Front of house: Big designers suffer amid shift away from luxury culture

A woman lavishly dressed for fashion week in a luxury gown.
(Megan Li • The Student Life)

Even to those not tuned in to the fashion world, New York Fashion Week is widely known as the peak of everything luxury. New York Fashion Week and its counterparts in Paris, London and Milan carry connotations of glitz and glam, star-studded runways and colorful fabrics. 

It’s a crucial moment for the fashion industry: the trends and designers that draw attention during such events will more often than not remain center stage for the rest of the fall-winter season. However, coming off the coattails of one of the most tumultuous periods in collective memory, 2020’s fashion weeks have lost a bit of their shine.

With supply chains disrupted and Americans facing job insecurity, many industries in the United States suffered as a result of the pandemic — and fashion is no exception. A report by Boston Consulting Group found that changes in consumer behavior over the course of the pandemic have been detrimental to the high-end fashion industry specifically, with more people shopping online and fewer consumers seeing room for luxury items in their budgets.

As a result, the second economic quarter of 2020 was one of the worst that the fashion industry has seen in recent years. This has been catastrophic, and not just for smaller designers who picked the wrong year to get their start. Major fashion houses and retailers such as Brooks Brothers, Neiman Marcus and Lord & Taylor have filed for bankruptcy since the start of the pandemic. Not only will many more landmark fashion houses likely go underwater, the work of new, independent designers emerging this year will suffer as well, hindering innovation and growth in the industry.

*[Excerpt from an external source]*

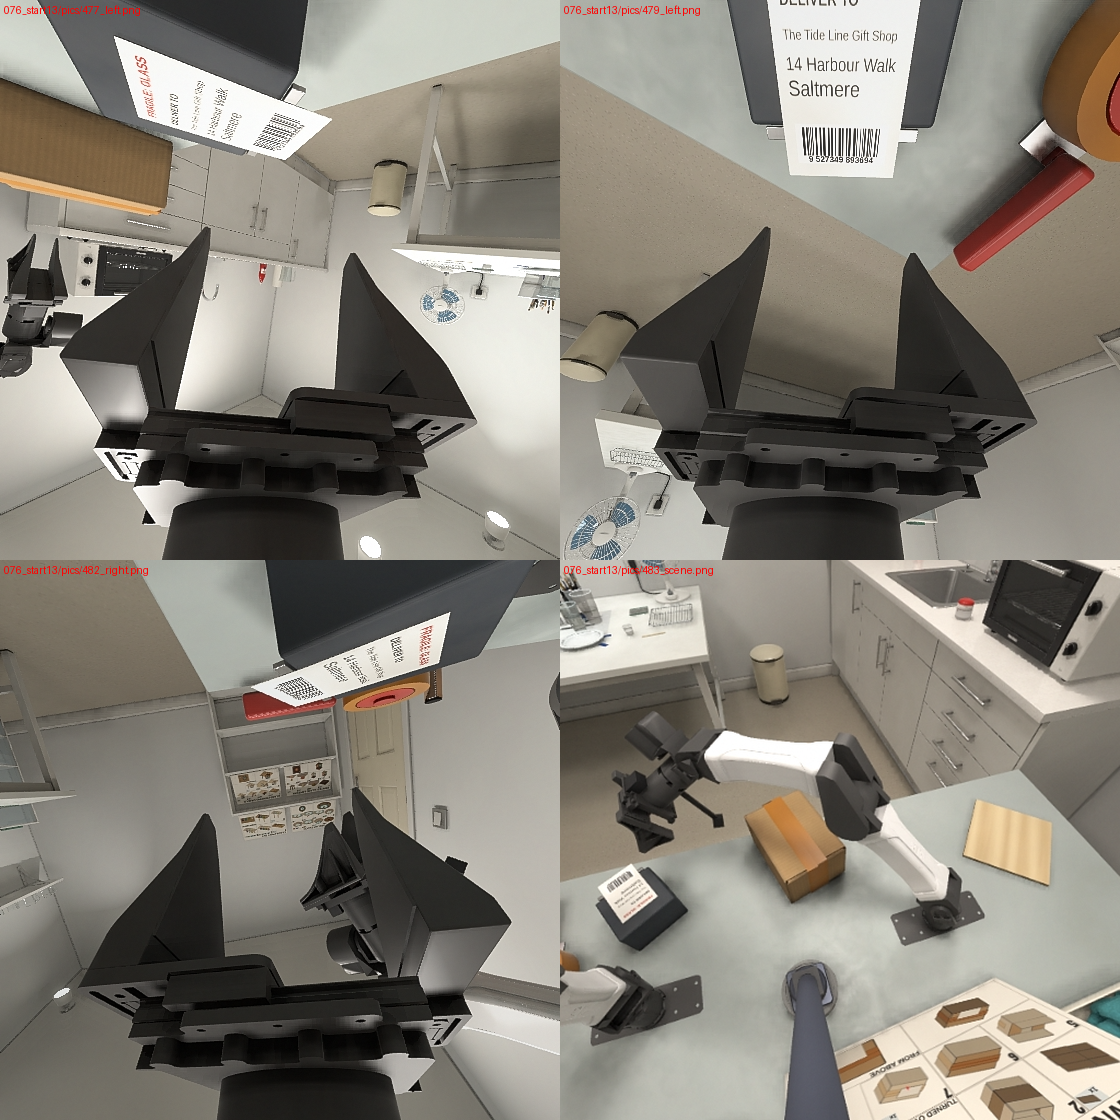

But, as many designers have declared, the show must go on. Fashion Week’s ability to make or break a designer’s year means that good performance this season is a necessity. Smaller designers and big-name houses alike are doing what they can to showcase their work and gain a crucial edge over competitors this season. From makeup rooms with Plexiglass dividers to keep models distanced to fully virtual shows to runways with intimate audiences, budget and pandemic-friendly shows display designers’ impressive adaptability.

What has happened to the luxury fashion industry over the course of the pandemic is part of a larger-scale shift of the general public’s interest away from the world of luxury. In the midst of the current economic crisis, the world of celebrities and opulence has become unappealing and inaccessible to many, even those that may have once been invested in it. Despite being affordable for some, given the current economic and social circumstances, it has become impractical to spend thousands of dollars on clothing.

People have become disillusioned with grandiose displays of wealth: the poor reception to celebrities’ cover of John Lennon’s “Imagine” at the very beginning of the quarantine serves as a good example of this phenomenon. The last thing people want to hear right now is empty words from celebrities sitting in million-dollar mansions. Many celebrities, like J-Lo and Jameela Jamil, came under fire for attempting to be “relatable” despite their clear detachment from the struggles many are facing. Kylie Jenner faced similar pushback when she posted a picture flaunting her new custom Rolls Royce SUV in June, with many claiming her actions were insensitive in the midst of a period of widening wealth inequality.

This is not the first time that a period of economic uncertainty caused a dramatic shift in culture, specifically surrounding celebrity and fashion. Pop culture at the turn of the 21st century was luxuriant and over-the-top. This aesthetic, widely known as “Y2K culture,” was demarcated by rhinestones, animal print and large logos. The era of “MTV Cribs” and Paris Hilton celebrated fame and affluence. However, the appreciation for the deliberately maximalist came to a screeching halt following the 2008 recession. As many lost their jobs and families lost their homes, it became clear that the aesthetic of luxury was unattainable for most. Opulence and luxury were exchanged for the unadorned, giving way to the minimalist aesthetic of early 2010’s fashion.

It is not lost on many that we are in the midst of a major cultural shift as a country. As the pandemic continues to rage with no end in sight, it is likely that many more losses will be seen across many industries. However, the creativity designers have demonstrated through ways of adapting to these uncharted waters serves as a point of optimism that art and culture will continue to thrive, even as circumstances change.

Caelan Reeves CM ’24 is one of TSL’s pop culture columnists. She’s a government and literature dual major from Chicago, and loves everything to do with music, movies and books.